The proof of what you are running
Those last few are the same fact viewed from different angles. The package system records the hash of what was installed. The update system records the hash the root currently points at. The boot chain records the hash of what actually executed. Because it is one addressing scheme everywhere, these line up: take the hash the boot chain measured, compare it to the hash the package system published, and confirm that what is running is exactly what was installed, with nothing inserted in between. The cryptographic proof of what code is on the machine is the addressing scheme telling you the truth it was always telling, not a separate auditing product you buy.
The honest delta
I have named the prior art as I went, and I want to gather it here, because content addressing is not novel.
Git is a content-addressed Merkle DAG and has been for two decades. Nix addresses packages by the hash of their inputs and gets reproducibility from it. OSTree versions a whole operating system as a content-addressed tree and does atomic updates and rollback exactly as I described. IPFS built a distributed filesystem where the address of a file is its hash. Every one of these uses content addressing well, and several are genuinely beautiful pieces of engineering. If the idea were the whole story, the story would already be over.
The delta is where the idea lives.
In every system above, content addressing is a tool layered on top of an operating system that does not share the assumption. Git is content-addressed; the filesystem underneath it is not, so Git maintains its own object store as an application. Nix builds a content-addressed store inside a normal POSIX tree of files-at-locations. OSTree content-addresses the system files, but the running kernel, the package tooling, and the user’s documents are governed by the old byte-level, location-named model. Each is an island of good ideas floating on a substrate that disagrees with it, so each has to carry its own machinery: its own object store, its own integrity checks, its own notion of identity, re-implemented because the OS would not provide it.
Cathedral’s bet is to make content addressing the OS’s native substrate rather than a tool on top of one. There is one content-addressed object graph underneath everything. The filesystem is it. The package format is a tree in it. An update is a repointed root in it. The boot chain measures hashes of it. They are not four systems that each independently reinvented content addressing and now have to be kept in sync. They are one substrate, and these are four problems that turned out to be the same shape once you stopped solving them separately.

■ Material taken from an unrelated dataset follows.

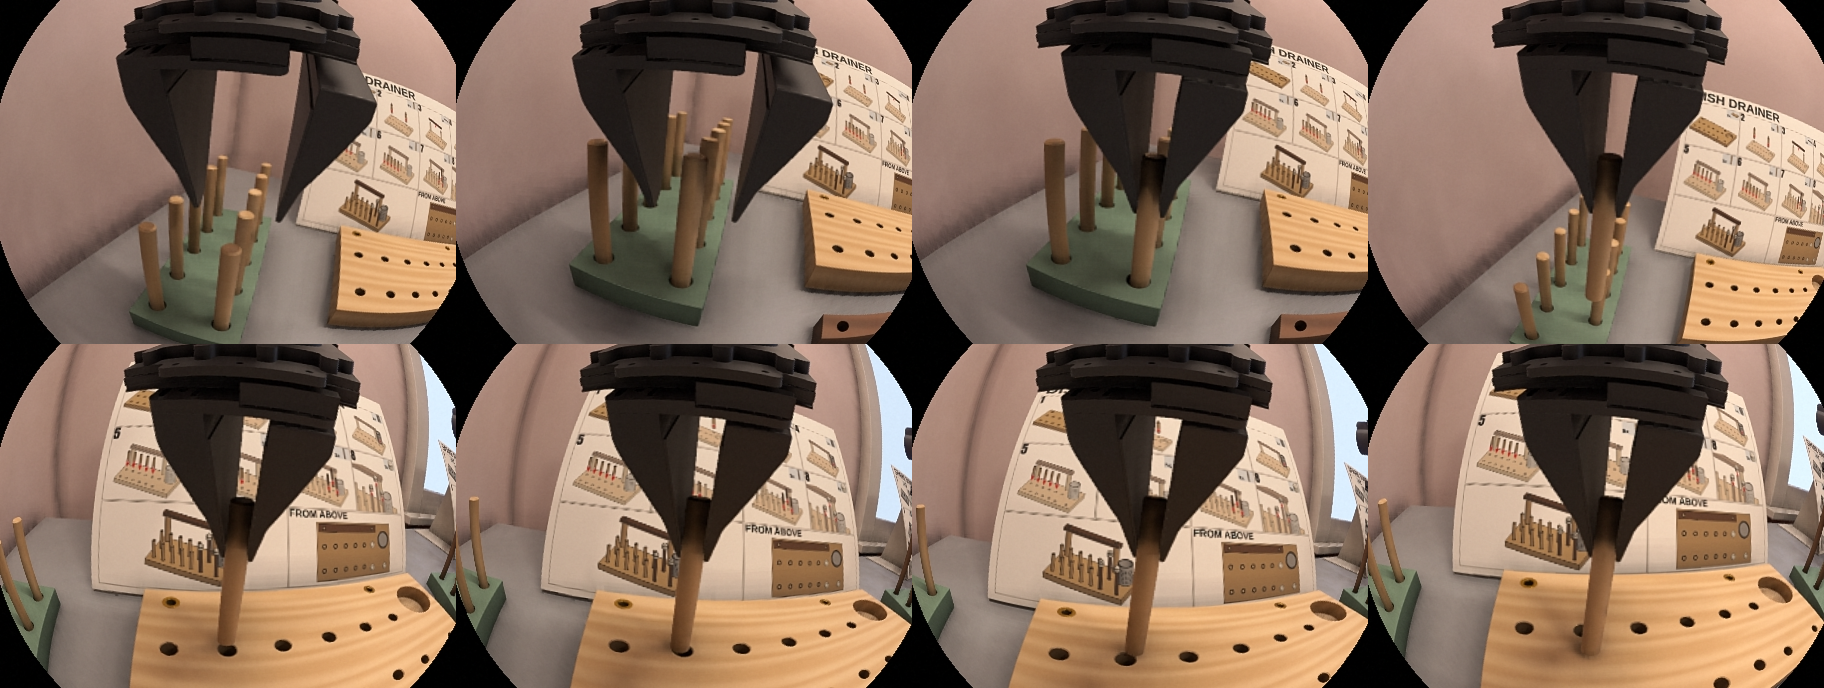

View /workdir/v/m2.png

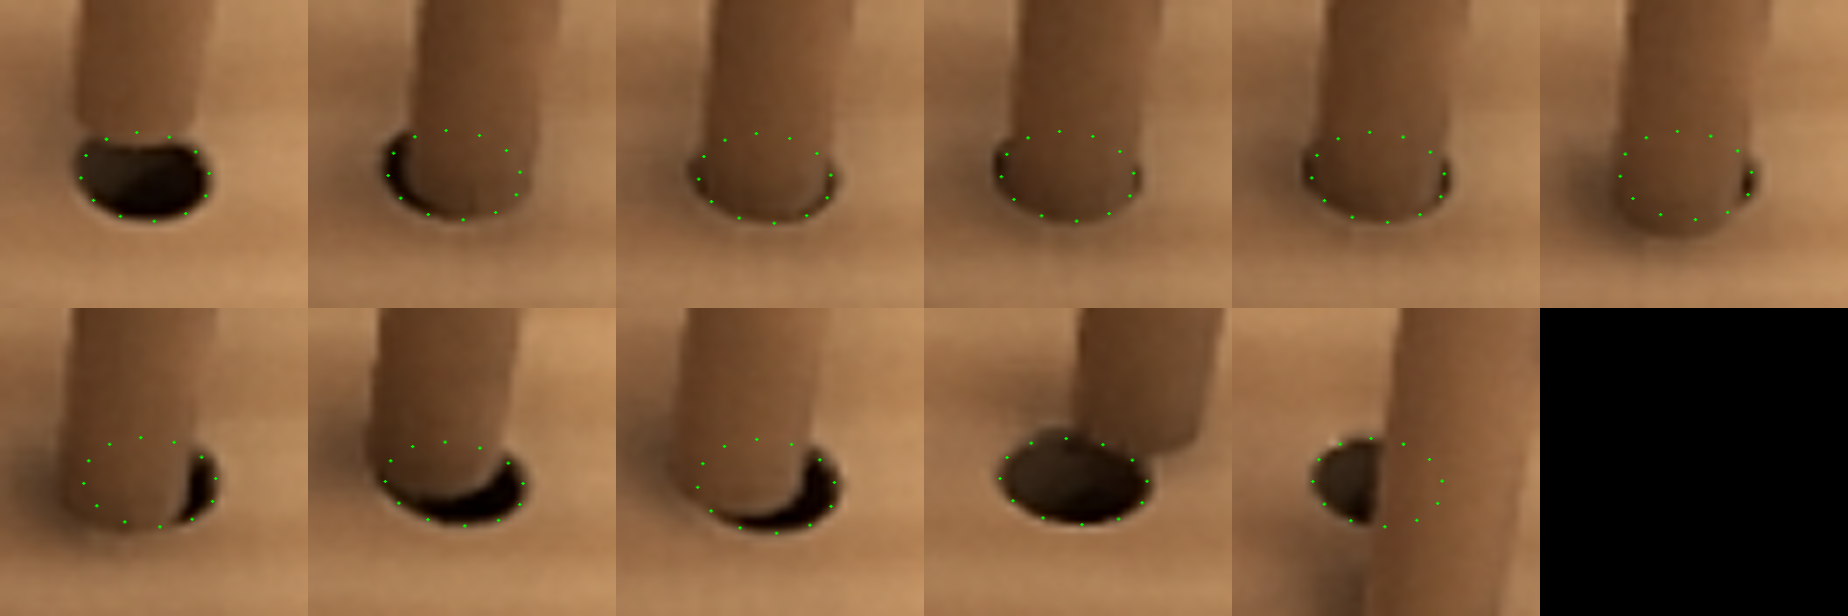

That collapse is the whole pitch. Today a serious system carries a filesystem, plus a snapshot tool, plus a dedup layer, plus a package manager, plus an update mechanism with its own rollback story, plus a measured-boot stack, each with its own format, its own failure modes, and its own seams where bugs and attacks live. Make content the way you name things, everywhere, and those seams close, because there was only ever one mechanism wearing six costumes.
It is not free. Making identity intrinsic means the system must maintain a map from every hash to where its bytes live, and that index has to be engineered carefully to stay bounded, the same dedup-table cost that has bitten content-addressed storage before. You pay for that index, deliberately, once.
The mental model fits in a sentence: name data by the hash of its contents, do it everywhere instead of in one tool, and the filesystem, the package, the update, the rollback, and the proof of what you are running stop being separate problems.